The Child Protective Dilemma

By Hali Sarah Parsons, Horticulture Major

The severity built into the State of Maine’s Child Protective Unit does not serve justice to

its hardworking citizens. We should implement suggestions to raise value using the true

equality statute abided by the United States of America.

Children are being returned to “sober” addicts with no permanency factor proven

neurologically that they will remain stable enough to maintain their sobriety.

Children are taken from loving parents who protect them from the slightest swear

and harmful chemical when enough outside factors make a case appear with “possible”

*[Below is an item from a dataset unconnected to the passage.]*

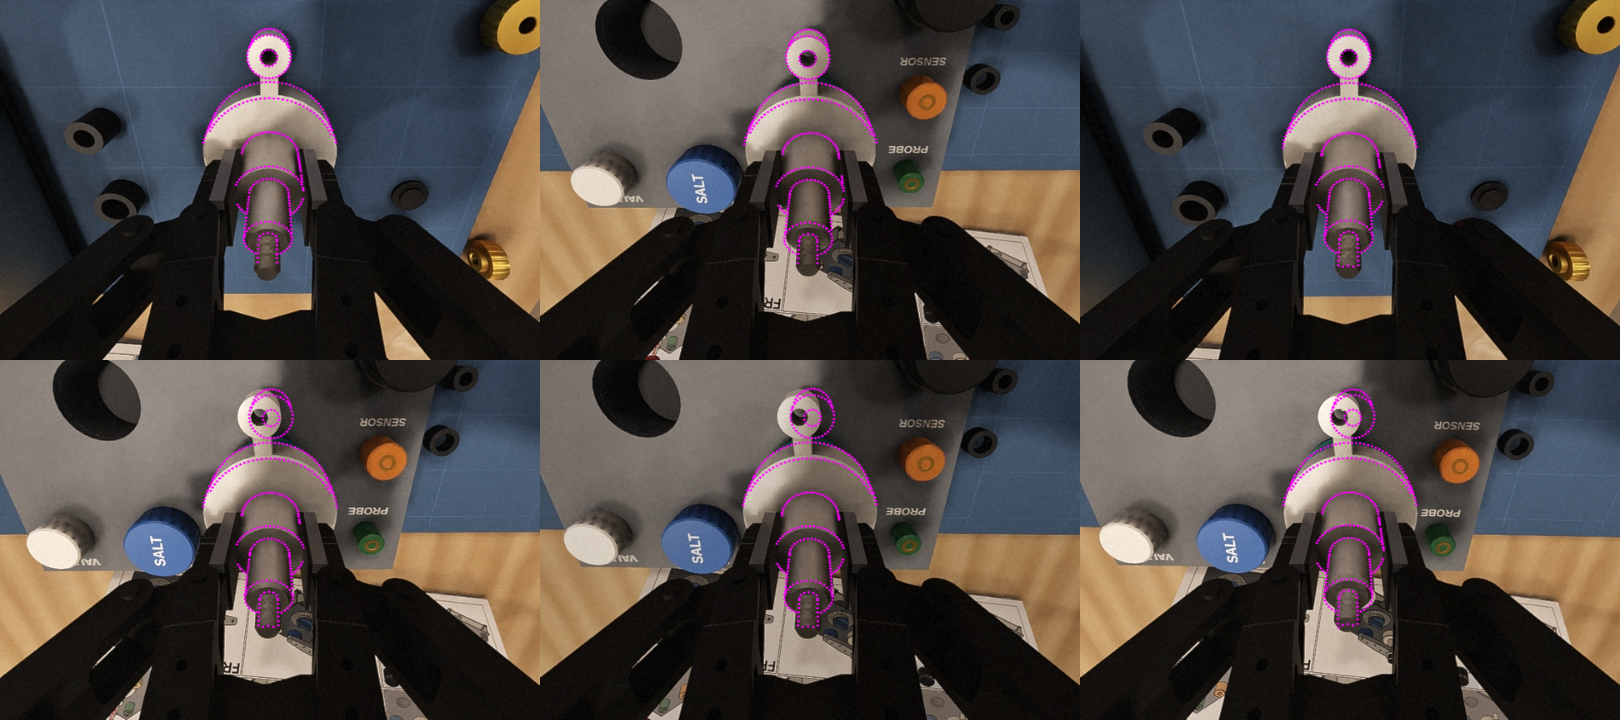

threats. In some cases, “potential” threats never have a clear picture of what eliminating

them looks like for the department, and good parents are misled to termination of their

parental rights. Cases like these are not helpful for our children; they are creating mental

health issues, not a better world.

In many cases, children who are victims of various abuses are not found by

Protective Services in time or ever.

Now comes the time to marshal new laws and abolished the outdated constitutions

of the 1900s. Each century we change dramatically. Legalities are in need to shift, to

reflect in supporting our growth and expansion.

Pregnant women and their families should go through training and assessment for

preventing child abuse. New organizations should develop to support this process and

active ones expanded.

No matter what a family’s strengths and weaknesses are, completing all the

programs and regulations that parents work through when founded threats are real or

alleged should be mandated.

Clear mental health guidelines should be established and parents evaluated.

If serious addictions and physical abuse are concerning, closer, extended

supervision, services and family time should be afforded. Twenty-four-seven care is


The largest impact that predicts our future is our children and the model for our

children is family life. Separation is not the answer to improve our children’s lives.

Showing children the work parents do to learn about themselves and grow to be better

while still loving their children with consistent care is vital to their development.

The biggest family is our country. Let’s change our world today.